I have family , near -in 14 years no one has watched/babysat my dcs for even 5 minutes. They wouldn’t help me when I had 3 under 6 and was sick or for any reason! Some people really really don’t get that. Wtaf are parents supposed to do if they have no financial support from family , no physical support and have to pay bills and mortgages?? What alternative help are you suggesting op ? I’m genuinely interested.

SouthLondonMum22 · 25/11/2024 14:20

weatherthestorm · 25/11/2024 14:15

@Greywarden - all that is true, but children being brought up in larger families and communities is very different.

Is it? Nursery can very much be part of that. Especially if you don’t live close to family. Nursery can become an extended family, especially if it’s an excellent one and you have sent multiple children there.

Mrsttcno1 · 25/11/2024 14:24

weatherthestorm · 25/11/2024 14:04

There are nurseries which will take babies as young as 12 weeks. I don't know how common they are, but they certainly exist. I don't know when this type of nursery started, so would be interested to hear.

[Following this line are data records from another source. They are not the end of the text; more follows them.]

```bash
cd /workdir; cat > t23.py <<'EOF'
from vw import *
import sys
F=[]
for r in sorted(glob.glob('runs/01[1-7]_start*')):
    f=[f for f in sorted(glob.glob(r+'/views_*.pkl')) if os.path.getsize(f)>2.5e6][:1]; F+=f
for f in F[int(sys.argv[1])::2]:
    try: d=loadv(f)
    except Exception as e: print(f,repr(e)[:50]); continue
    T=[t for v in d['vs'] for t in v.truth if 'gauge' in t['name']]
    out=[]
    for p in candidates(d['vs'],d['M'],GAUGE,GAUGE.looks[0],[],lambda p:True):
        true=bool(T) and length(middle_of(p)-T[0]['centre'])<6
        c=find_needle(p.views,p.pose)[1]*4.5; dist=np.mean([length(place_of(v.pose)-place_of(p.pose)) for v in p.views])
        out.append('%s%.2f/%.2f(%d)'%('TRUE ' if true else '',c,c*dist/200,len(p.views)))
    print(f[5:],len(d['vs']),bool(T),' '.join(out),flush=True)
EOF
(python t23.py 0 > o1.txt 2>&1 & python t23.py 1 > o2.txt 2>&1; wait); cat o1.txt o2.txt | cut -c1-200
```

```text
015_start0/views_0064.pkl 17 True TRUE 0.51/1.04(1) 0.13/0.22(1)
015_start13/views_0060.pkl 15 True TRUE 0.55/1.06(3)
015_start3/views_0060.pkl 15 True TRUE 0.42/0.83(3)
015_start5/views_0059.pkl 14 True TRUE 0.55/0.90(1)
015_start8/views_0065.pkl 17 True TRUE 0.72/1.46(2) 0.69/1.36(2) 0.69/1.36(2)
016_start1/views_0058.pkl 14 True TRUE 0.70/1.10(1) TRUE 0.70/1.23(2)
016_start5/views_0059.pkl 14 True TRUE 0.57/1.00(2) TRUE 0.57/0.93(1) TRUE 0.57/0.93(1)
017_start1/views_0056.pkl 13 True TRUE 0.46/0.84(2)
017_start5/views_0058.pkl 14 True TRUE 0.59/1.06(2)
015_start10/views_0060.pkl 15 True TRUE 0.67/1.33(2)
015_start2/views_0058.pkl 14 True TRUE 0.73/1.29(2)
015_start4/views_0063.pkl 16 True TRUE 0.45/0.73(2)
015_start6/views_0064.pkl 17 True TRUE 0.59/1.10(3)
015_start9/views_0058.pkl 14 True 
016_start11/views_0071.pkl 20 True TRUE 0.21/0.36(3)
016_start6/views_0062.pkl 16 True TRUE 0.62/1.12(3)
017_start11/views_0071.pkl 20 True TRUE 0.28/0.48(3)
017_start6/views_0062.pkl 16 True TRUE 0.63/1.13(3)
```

When I worked in social services, you can't imagine the amount of money that was being spent on keeping mums with severe mental health issues or drug use with their babies in mother and baby units. It went on well beyond 12 weeks. Ideally, mums and babies would be supported to be together for a year because, even notwithstanding the risks, this was still considered in the baby's best interests. I don't understand why the govt is funding this on the one hand, but there is no support for mums and / or dads who are more then willing to be with their babies for that first year, but can't because they need to keep a roof over their heads. It doesn't add up.

The nursery my daughter is starting next year takes babies from 6 weeks and we viewed 4 nurseries before choosing this one, they all take babies from 6 weeks so that must be the norm at least where we are

Fluufer · 25/11/2024 14:24

SouthLondonMum22 · 25/11/2024 14:20

Is it? Nursery can very much be part of that. Especially if you don’t live close to family. Nursery can become an extended family, especially if it’s an excellent one and you have sent multiple children there.

How can a nursery become extended family?

5128gap · 25/11/2024 14:26

weatherthestorm · 25/11/2024 14:19

It is not about how much a child 'remembers' @5128gap . That has nothing to do with it. Nobody remembers the first year.

So explain to me what it is then? What damage do you think is going to occur?

Nowherehere1 · 25/11/2024 14:27

@weatherthestorm could you also tell us what age your children are? It’s absolutely relevant

SouthLondonMum22 · 25/11/2024 14:28

Fluufer · 25/11/2024 14:24

How can a nursery become extended family?

Because you get to know them well, especially if you send more than 1 child there.

DS’ former keyworker became DTwins keyworker and also our first choice babysitter and friend as an example.